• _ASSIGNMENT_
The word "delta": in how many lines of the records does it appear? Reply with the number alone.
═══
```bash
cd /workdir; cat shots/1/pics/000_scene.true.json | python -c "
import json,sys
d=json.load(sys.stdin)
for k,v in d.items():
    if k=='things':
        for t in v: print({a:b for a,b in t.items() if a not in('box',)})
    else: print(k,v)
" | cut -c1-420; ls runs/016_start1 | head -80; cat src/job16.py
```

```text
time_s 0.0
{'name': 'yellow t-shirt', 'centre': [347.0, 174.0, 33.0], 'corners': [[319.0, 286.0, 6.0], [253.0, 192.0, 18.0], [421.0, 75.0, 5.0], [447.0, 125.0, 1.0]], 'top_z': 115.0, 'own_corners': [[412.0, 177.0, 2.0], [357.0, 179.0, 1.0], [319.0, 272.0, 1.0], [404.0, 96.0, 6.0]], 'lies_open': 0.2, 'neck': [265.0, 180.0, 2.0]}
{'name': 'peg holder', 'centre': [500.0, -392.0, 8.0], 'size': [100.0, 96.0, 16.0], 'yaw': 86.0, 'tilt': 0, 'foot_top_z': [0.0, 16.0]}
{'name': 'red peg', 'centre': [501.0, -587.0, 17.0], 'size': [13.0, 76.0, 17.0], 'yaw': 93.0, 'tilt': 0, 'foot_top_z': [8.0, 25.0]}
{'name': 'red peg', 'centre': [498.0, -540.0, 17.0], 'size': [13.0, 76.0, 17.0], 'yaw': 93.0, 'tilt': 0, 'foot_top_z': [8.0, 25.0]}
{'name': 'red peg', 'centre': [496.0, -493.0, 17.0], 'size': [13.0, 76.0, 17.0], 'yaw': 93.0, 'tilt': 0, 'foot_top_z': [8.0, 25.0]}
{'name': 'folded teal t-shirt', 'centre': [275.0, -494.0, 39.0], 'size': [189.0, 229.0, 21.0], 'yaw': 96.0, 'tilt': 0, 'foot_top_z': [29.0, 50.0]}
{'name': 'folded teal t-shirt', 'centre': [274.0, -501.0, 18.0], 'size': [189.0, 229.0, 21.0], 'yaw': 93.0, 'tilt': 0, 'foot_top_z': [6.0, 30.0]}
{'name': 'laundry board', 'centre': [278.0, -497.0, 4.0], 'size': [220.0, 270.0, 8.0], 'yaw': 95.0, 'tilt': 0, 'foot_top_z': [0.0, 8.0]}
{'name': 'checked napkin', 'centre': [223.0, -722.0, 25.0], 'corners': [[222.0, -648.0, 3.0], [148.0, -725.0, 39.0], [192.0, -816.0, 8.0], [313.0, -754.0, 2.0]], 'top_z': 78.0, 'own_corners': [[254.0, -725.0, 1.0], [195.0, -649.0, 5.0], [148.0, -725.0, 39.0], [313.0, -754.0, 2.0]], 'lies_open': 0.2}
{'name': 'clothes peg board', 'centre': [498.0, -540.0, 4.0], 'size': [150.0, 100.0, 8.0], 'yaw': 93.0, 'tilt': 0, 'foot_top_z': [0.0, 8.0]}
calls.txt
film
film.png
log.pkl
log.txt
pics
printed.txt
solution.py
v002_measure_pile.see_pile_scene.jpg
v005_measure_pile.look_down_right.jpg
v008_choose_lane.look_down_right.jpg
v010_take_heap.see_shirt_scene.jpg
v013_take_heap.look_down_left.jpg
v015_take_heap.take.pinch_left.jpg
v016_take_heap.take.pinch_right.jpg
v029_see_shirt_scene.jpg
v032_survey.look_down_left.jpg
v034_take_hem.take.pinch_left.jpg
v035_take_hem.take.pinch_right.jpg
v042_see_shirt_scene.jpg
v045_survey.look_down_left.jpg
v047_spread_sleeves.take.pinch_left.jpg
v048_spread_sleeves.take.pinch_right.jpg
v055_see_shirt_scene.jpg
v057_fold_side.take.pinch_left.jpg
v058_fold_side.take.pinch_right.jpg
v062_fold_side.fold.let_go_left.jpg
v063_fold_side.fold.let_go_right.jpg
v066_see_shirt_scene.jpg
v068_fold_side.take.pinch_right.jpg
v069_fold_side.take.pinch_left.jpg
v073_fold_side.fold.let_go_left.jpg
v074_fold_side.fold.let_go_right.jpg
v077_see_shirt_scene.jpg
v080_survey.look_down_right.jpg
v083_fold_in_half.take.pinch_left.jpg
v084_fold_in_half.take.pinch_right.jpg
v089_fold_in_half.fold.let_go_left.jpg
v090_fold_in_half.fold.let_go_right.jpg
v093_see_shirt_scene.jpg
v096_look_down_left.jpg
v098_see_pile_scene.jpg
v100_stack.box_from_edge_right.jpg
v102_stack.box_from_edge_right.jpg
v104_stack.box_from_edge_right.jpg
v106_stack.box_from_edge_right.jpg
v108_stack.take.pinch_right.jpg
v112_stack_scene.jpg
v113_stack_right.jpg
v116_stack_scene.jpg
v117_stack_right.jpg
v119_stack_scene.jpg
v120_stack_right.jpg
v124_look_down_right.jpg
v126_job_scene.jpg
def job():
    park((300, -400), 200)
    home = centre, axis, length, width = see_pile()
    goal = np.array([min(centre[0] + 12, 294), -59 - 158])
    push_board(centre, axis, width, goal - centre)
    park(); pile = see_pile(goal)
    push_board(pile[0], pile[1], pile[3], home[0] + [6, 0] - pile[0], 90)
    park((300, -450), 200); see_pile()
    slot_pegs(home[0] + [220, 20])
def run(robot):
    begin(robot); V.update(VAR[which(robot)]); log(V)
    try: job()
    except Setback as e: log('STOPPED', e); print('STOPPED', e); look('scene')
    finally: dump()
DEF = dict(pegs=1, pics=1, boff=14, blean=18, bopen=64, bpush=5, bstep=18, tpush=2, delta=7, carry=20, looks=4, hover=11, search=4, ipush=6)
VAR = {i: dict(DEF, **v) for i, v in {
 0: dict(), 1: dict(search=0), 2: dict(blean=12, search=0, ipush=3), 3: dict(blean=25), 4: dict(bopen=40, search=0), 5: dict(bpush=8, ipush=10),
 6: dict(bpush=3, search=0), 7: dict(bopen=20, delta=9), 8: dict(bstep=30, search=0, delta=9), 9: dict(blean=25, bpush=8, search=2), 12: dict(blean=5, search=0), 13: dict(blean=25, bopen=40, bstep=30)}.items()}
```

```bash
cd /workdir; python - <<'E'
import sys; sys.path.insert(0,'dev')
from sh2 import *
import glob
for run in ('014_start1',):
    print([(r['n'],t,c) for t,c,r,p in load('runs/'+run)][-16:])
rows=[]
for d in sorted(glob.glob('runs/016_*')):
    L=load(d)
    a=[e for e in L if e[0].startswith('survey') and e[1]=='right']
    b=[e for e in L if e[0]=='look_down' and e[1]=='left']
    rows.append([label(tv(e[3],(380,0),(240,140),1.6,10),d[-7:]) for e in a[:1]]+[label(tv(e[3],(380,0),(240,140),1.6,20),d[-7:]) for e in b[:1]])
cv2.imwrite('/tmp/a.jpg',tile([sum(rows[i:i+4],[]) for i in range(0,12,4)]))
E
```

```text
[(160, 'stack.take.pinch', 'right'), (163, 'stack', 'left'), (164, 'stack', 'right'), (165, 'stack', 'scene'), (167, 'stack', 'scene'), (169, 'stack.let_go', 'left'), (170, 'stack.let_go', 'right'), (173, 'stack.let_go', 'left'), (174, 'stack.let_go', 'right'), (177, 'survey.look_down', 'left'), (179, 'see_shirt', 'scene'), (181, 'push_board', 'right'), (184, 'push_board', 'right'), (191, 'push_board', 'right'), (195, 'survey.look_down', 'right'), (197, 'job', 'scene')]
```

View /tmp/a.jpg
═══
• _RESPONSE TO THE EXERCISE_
2